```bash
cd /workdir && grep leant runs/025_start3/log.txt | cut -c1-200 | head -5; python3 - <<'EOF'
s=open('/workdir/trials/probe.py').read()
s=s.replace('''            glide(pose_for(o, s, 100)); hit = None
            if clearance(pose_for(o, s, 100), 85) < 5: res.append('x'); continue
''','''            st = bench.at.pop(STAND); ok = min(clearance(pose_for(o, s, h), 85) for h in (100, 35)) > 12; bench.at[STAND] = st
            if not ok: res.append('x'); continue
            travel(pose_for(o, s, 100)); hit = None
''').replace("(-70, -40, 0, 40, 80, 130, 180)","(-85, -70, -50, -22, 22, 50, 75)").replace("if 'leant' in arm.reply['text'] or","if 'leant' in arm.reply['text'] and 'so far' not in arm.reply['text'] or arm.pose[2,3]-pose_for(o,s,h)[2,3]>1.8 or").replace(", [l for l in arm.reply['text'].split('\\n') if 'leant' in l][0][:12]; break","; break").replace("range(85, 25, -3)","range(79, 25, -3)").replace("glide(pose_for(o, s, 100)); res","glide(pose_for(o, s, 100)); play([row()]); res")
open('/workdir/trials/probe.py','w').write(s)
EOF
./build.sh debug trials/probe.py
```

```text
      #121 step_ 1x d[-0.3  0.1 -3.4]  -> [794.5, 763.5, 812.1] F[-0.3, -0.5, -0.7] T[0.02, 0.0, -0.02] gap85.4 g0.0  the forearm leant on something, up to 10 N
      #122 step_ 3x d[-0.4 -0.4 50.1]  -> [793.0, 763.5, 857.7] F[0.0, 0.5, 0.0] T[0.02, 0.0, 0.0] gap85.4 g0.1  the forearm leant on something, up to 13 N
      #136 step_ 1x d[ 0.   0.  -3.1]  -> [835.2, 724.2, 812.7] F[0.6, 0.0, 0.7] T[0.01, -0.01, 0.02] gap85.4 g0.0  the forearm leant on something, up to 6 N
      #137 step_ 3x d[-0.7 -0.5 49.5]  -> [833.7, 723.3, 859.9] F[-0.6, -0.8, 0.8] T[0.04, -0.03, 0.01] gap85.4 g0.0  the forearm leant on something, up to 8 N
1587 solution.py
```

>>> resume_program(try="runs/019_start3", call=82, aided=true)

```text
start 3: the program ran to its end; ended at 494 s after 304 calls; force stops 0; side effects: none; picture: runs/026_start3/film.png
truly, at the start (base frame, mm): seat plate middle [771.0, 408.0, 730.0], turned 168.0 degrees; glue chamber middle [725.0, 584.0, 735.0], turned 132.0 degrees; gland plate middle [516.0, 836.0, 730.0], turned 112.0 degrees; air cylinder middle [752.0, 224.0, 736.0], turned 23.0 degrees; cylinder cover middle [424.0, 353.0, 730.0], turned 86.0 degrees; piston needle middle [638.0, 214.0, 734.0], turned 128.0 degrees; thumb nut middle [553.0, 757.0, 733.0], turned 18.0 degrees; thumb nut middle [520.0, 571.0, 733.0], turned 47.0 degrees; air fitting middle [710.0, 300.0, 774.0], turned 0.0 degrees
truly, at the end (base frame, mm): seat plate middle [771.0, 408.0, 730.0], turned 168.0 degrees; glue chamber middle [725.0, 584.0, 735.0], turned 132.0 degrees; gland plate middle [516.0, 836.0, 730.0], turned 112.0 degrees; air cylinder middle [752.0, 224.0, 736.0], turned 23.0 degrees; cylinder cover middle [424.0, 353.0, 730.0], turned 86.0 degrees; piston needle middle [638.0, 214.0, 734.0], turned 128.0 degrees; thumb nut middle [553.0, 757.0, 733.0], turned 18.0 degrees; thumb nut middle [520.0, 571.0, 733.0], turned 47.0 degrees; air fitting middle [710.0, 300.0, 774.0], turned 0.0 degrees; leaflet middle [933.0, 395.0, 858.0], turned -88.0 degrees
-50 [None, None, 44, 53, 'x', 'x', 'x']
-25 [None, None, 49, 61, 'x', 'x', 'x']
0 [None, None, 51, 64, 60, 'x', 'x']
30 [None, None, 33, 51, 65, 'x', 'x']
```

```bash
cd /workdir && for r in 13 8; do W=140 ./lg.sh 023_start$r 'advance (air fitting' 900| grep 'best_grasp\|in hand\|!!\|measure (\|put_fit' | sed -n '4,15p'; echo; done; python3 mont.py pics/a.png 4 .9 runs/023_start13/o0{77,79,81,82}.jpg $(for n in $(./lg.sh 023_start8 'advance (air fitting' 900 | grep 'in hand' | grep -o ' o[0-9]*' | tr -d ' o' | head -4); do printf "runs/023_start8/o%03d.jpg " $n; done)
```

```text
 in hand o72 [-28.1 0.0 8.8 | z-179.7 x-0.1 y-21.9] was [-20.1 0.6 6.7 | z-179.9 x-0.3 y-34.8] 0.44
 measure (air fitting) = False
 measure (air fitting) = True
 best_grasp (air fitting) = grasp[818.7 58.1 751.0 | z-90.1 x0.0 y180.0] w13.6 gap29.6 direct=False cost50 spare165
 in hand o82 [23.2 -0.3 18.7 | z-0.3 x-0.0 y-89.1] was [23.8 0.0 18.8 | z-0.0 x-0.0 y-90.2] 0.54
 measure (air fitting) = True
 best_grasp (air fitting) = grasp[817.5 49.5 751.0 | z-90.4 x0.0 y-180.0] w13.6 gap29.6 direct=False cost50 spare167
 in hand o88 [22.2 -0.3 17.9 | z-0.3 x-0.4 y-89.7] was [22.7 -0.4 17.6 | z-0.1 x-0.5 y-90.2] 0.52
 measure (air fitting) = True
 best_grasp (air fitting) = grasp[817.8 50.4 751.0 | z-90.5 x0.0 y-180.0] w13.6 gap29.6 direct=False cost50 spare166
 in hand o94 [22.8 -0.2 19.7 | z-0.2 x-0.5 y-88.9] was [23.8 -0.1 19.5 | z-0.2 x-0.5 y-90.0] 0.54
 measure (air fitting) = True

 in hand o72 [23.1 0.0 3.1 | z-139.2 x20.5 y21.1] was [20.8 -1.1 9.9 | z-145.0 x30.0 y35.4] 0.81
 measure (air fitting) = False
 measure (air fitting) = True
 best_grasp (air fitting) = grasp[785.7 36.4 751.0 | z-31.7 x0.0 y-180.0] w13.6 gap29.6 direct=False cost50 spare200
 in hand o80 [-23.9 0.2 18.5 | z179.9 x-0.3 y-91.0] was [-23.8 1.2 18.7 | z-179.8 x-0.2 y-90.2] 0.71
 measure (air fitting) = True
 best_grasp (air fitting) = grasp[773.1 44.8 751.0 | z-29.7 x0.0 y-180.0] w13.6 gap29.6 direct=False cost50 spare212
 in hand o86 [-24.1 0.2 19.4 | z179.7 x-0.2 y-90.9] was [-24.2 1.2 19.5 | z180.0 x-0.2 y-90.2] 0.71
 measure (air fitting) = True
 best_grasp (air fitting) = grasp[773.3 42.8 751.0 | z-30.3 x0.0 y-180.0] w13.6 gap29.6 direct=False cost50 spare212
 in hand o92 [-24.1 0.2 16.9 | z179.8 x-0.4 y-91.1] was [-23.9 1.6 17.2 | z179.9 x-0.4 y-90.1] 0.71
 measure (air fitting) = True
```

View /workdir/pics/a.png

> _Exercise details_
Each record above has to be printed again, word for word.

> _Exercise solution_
```bash
cd /workdir && grep leant runs/025_start3/log.txt | cut -c1-200 | head -5; python3 - <<'EOF'
s=open('/workdir/trials/probe.py').read()
s=s.replace('''            glide(pose_for(o, s, 100)); hit = None
            if clearance(pose_for(o, s, 100), 85) < 5: res.append('x'); continue
''','''            st = bench.at.pop(STAND); ok = min(clearance(pose_for(o, s, h), 85) for h in (100, 35)) > 12; bench.at[STAND] = st
            if not ok: res.append('x'); continue
            travel(pose_for(o, s, 100)); hit = None
''').replace("(-70, -40, 0, 40, 80, 130, 180)","(-85, -70, -50, -22, 22, 50, 75)").replace("if 'leant' in arm.reply['text'] or","if 'leant' in arm.reply['text'] and 'so far' not in arm.reply['text'] or arm.pose[2,3]-pose_for(o,s,h)[2,3]>1.8 or").replace(", [l for l in arm.reply['text'].split('\\n') if 'leant' in l][0][:12]; break","; break").replace("range(85, 25, -3)","range(79, 25, -3)").replace("glide(pose_for(o, s, 100)); res","glide(pose_for(o, s, 100)); play([row()]); res")
open('/workdir/trials/probe.py','w').write(s)
EOF
./build.sh debug trials/probe.py
```

```text
      #121 step_ 1x d[-0.3  0.1 -3.4]  -> [794.5, 763.5, 812.1] F[-0.3, -0.5, -0.7] T[0.02, 0.0, -0.02] gap85.4 g0.0  the forearm leant on something, up to 10 N
      #122 step_ 3x d[-0.4 -0.4 50.1]  -> [793.0, 763.5, 857.7] F[0.0, 0.5, 0.0] T[0.02, 0.0, 0.0] gap85.4 g0.1  the forearm leant on something, up to 13 N
      #136 step_ 1x d[ 0.   0.  -3.1]  -> [835.2, 724.2, 812.7] F[0.6, 0.0, 0.7] T[0.01, -0.01, 0.02] gap85.4 g0.0  the forearm leant on something, up to 6 N
      #137 step_ 3x d[-0.7 -0.5 49.5]  -> [833.7, 723.3, 859.9] F[-0.6, -0.8, 0.8] T[0.04, -0.03, 0.01] gap85.4 g0.0  the forearm leant on something, up to 8 N
1587 solution.py
```

>>> resume_program(try="runs/019_start3", call=82, aided=true)

```text
start 3: the program ran to its end; ended at 494 s after 304 calls; force stops 0; side effects: none; picture: runs/026_start3/film.png
truly, at the start (base frame, mm): seat plate middle [771.0, 408.0, 730.0], turned 168.0 degrees; glue chamber middle [725.0, 584.0, 735.0], turned 132.0 degrees; gland plate middle [516.0, 836.0, 730.0], turned 112.0 degrees; air cylinder middle [752.0, 224.0, 736.0], turned 23.0 degrees; cylinder cover middle [424.0, 353.0, 730.0], turned 86.0 degrees; piston needle middle [638.0, 214.0, 734.0], turned 128.0 degrees; thumb nut middle [553.0, 757.0, 733.0], turned 18.0 degrees; thumb nut middle [520.0, 571.0, 733.0], turned 47.0 degrees; air fitting middle [710.0, 300.0, 774.0], turned 0.0 degrees
truly, at the end (base frame, mm): seat plate middle [771.0, 408.0, 730.0], turned 168.0 degrees; glue chamber middle [725.0, 584.0, 735.0], turned 132.0 degrees; gland plate middle [516.0, 836.0, 730.0], turned 112.0 degrees; air cylinder middle [752.0, 224.0, 736.0], turned 23.0 degrees; cylinder cover middle [424.0, 353.0, 730.0], turned 86.0 degrees; piston needle middle [638.0, 214.0, 734.0], turned 128.0 degrees; thumb nut middle [553.0, 757.0, 733.0], turned 18.0 degrees; thumb nut middle [520.0, 571.0, 733.0], turned 47.0 degrees; air fitting middle [710.0, 300.0, 774.0], turned 0.0 degrees; leaflet middle [933.0, 395.0, 858.0], turned -88.0 degrees
-50 [None, None, 44, 53, 'x', 'x', 'x']
-25 [None, None, 49, 61, 'x', 'x', 'x']
0 [None, None, 51, 64, 60, 'x', 'x']
30 [None, None, 33, 51, 65, 'x', 'x']
```

```bash
cd /workdir && for r in 13 8; do W=140 ./lg.sh 023_start$r 'advance (air fitting' 900| grep 'best_grasp\|in hand\|!!\|measure (\|put_fit' | sed -n '4,15p'; echo; done; python3 mont.py pics/a.png 4 .9 runs/023_start13/o0{77,79,81,82}.jpg $(for n in $(./lg.sh 023_start8 'advance (air fitting' 900 | grep 'in hand' | grep -o ' o[0-9]*' | tr -d ' o' | head -4); do printf "runs/023_start8/o%03d.jpg " $n; done)
```

```text
 in hand o72 [-28.1 0.0 8.8 | z-179.7 x-0.1 y-21.9] was [-20.1 0.6 6.7 | z-179.9 x-0.3 y-34.8] 0.44
 measure (air fitting) = False
 measure (air fitting) = True
 best_grasp (air fitting) = grasp[818.7 58.1 751.0 | z-90.1 x0.0 y180.0] w13.6 gap29.6 direct=False cost50 spare165
 in hand o82 [23.2 -0.3 18.7 | z-0.3 x-0.0 y-89.1] was [23.8 0.0 18.8 | z-0.0 x-0.0 y-90.2] 0.54
 measure (air fitting) = True
 best_grasp (air fitting) = grasp[817.5 49.5 751.0 | z-90.4 x0.0 y-180.0] w13.6 gap29.6 direct=False cost50 spare167
 in hand o88 [22.2 -0.3 17.9 | z-0.3 x-0.4 y-89.7] was [22.7 -0.4 17.6 | z-0.1 x-0.5 y-90.2] 0.52
 measure (air fitting) = True
 best_grasp (air fitting) = grasp[817.8 50.4 751.0 | z-90.5 x0.0 y-180.0] w13.6 gap29.6 direct=False cost50 spare166
 in hand o94 [22.8 -0.2 19.7 | z-0.2 x-0.5 y-88.9] was [23.8 -0.1 19.5 | z-0.2 x-0.5 y-90.0] 0.54
 measure (air fitting) = True

 in hand o72 [23.1 0.0 3.1 | z-139.2 x20.5 y21.1] was [20.8 -1.1 9.9 | z-145.0 x30.0 y35.4] 0.81
 measure (air fitting) = False
 measure (air fitting) = True
 best_grasp (air fitting) = grasp[785.7 36.4 751.0 | z-31.7 x0.0 y-180.0] w13.6 gap29.6 direct=False cost50 spare200
 in hand o80 [-23.9 0.2 18.5 | z179.9 x-0.3 y-91.0] was [-23.8 1.2 18.7 | z-179.8 x-0.2 y-90.2] 0.71
 measure (air fitting) = True
 best_grasp (air fitting) = grasp[773.1 44.8 751.0 | z-29.7 x0.0 y-180.0] w13.6 gap29.6 direct=False cost50 spare212
 in hand o86 [-24.1 0.2 19.4 | z179.7 x-0.2 y-90.9] was [-24.2 1.2 19.5 | z180.0 x-0.2 y-90.2] 0.71
 measure (air fitting) = True
 best_grasp (air fitting) = grasp[773.3 42.8 751.0 | z-30.3 x0.0 y-180.0] w13.6 gap29.6 direct=False cost50 spare212
 in hand o92 [-24.1 0.2 16.9 | z179.8 x-0.4 y-91.1] was [-23.9 1.6 17.2 | z179.9 x-0.4 y-90.1] 0.71
 measure (air fitting) = True
```

View /workdir/pics/a.png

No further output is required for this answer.